Mechanisms Involved in Mood Disorders and Treatments
Richard S. Jope, Ph.D.
Research in this laboratory is focused on identifying underlying causes, and developing new treatments for, disorders of the central nervous system (CNS), including mood disorders, multiple sclerosis, and Fragile X Syndrome, and is presently funded by two R01 grants from the NIH and one grant from the FRAXA Foundation.
Understanding the etiologies of mood disorders, which have a lifetime prevalence of ~20% of the population of the United States, is important for the development of more effective therapeutic interventions for these prevalent diseases. This research has recently focused on the therapeutic actions of inhibitors of glycogen synthase kinase-3 (GSK3) in transgenic mouse models of depression and bipolar disorder (manic-depression). This led to our findings that inhibiting GSK3 enhanced neuronal resilience to multiple types of neuronal stressors, and identification of regulatory effects of GSK3 on mood-relevant behaviors and neurogenesis in mice. This research has been supported by an R01 grant from the NIH that is currently in its 27th year of funding.
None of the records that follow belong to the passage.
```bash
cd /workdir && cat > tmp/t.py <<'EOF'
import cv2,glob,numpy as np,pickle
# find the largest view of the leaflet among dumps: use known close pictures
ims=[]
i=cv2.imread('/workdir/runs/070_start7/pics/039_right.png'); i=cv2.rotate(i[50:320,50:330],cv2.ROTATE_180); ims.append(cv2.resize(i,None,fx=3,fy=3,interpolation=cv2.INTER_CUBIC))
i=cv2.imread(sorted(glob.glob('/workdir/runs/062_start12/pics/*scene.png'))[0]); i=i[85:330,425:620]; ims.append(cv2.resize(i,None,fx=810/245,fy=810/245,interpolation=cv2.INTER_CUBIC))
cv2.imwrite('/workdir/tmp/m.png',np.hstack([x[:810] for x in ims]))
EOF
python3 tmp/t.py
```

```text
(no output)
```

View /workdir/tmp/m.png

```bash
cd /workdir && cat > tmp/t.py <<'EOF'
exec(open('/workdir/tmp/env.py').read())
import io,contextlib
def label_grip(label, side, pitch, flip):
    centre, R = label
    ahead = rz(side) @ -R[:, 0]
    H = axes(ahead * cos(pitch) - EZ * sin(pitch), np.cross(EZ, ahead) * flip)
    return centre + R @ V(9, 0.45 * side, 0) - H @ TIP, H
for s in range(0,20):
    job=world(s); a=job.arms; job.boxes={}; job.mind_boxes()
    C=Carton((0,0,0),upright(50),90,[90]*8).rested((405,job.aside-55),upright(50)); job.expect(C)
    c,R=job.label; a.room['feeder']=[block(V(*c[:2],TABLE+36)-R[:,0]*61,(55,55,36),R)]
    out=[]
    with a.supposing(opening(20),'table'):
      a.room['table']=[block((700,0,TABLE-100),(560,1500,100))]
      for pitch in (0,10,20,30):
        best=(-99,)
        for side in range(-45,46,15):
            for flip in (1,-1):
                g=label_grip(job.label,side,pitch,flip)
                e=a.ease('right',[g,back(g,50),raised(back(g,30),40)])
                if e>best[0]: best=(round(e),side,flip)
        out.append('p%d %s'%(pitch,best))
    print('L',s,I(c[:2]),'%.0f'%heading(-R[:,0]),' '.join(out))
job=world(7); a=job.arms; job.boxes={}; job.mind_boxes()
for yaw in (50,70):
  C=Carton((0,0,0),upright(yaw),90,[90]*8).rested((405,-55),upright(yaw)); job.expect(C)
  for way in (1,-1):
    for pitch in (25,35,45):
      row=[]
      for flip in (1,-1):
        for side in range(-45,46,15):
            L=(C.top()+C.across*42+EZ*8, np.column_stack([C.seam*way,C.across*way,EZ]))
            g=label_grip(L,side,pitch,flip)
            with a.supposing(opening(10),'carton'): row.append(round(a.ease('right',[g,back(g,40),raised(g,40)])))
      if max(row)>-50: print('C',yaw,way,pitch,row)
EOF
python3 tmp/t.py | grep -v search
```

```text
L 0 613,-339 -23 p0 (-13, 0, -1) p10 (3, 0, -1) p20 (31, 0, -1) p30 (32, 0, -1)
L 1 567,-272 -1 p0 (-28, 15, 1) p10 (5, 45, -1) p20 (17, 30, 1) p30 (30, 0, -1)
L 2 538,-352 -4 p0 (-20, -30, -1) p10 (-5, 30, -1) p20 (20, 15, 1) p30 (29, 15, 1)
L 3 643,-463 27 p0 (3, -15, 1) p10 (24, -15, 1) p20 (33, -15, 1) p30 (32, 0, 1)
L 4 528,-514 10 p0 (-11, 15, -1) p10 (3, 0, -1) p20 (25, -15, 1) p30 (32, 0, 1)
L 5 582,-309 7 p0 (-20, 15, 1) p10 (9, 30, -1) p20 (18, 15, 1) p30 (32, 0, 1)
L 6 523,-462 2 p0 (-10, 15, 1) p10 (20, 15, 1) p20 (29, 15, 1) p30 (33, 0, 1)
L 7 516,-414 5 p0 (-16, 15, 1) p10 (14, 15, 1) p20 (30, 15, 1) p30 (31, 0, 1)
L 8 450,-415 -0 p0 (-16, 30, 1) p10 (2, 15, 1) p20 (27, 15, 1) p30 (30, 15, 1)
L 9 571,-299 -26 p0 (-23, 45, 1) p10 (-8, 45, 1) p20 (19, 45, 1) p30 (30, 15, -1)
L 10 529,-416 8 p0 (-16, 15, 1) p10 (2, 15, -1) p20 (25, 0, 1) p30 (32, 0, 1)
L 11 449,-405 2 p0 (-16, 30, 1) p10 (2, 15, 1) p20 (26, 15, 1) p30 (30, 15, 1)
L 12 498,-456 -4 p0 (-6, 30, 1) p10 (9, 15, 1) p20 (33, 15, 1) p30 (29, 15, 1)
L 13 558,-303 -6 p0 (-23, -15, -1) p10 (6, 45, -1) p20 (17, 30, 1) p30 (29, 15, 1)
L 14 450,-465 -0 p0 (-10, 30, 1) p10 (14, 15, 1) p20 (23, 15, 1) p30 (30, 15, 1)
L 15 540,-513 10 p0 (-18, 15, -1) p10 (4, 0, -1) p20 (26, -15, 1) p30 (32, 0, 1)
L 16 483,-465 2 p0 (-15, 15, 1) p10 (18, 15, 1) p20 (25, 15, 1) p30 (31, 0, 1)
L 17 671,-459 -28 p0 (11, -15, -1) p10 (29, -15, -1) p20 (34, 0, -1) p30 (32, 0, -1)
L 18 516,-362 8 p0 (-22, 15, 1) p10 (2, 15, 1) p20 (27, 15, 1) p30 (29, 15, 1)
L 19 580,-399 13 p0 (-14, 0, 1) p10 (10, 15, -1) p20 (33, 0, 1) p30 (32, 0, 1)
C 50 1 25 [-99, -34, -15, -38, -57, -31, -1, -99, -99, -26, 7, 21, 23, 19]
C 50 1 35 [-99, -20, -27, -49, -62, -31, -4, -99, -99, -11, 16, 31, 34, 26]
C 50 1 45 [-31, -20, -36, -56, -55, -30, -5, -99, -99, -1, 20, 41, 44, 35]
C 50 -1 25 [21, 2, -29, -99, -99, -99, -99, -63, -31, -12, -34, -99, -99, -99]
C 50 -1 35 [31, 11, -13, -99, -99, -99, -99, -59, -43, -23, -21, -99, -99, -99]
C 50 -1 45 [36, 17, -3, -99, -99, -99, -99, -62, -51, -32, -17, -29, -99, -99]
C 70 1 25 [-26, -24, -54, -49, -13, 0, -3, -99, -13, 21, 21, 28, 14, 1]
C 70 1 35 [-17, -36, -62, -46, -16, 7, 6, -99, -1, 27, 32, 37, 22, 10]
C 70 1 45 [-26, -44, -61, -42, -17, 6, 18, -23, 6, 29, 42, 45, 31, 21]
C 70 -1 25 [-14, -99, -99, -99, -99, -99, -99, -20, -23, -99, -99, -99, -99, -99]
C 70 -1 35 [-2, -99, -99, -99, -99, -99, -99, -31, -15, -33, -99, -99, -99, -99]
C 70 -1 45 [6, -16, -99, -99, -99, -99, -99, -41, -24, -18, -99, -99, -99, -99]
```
Our research has also revealed profound regulatory effects of GSK3 in immune system functions. The understanding of neural-immune system interactions is currently undergoing a revolution. Previous descriptions of the CNS as “immune-privileged” were often over-interpreted to such an extent that immune actions in the CNS were thought to be largely limited to autoimmune diseases with disruption of the blood-brain barrier. In contrast, it is now evident that the CNS remains under constant immune surveillance and that both innate and adaptive immune system mediators tremendously affect both the healthy and diseased CNS. Recognition that the onset, magnitude, and duration of psychiatric and neurological diseases, as well as responses to traditional therapeutic interventions, are impacted by immune mediators emphasizes the importance of clarifying neural-immune system interactions and identifying potential therapeutic targets. We discovered that GSK3 promotes inflammatory responses of the innate immune system and that inhibition of GSK3 prevented, and reversed, the development of experimental autoimmune encephalomyelitis (EAE), the mouse model of multiple sclerosis. This led to our current studies addressing novel mechanisms involved in neural-immune system interactions, potential regulatory actions of GSK3, and their links to depression and multiple sclerosis in mouse models. This research is currently funded by an R01 grant from the NIH.
Fragile X Syndrome is the most common genetic cause of mental retardation and also results in autistic characteristics, but no therapeutic interventions are effective in Fragile X Syndrome patients. We found that GSK3 is not adequately controlled in the mouse model of Fragile X Syndrome and that administration of lithium and other inhibitors of GSK3 significantly ameliorate biochemical, behavioral and cognitive abnormalities. This research is in its third year of funding by the FRAXA Foundation.
Altogether, our research has led these fields into new areas, has been highly productive, and has contributed to the training of many graduate students and postdoctoral fellows.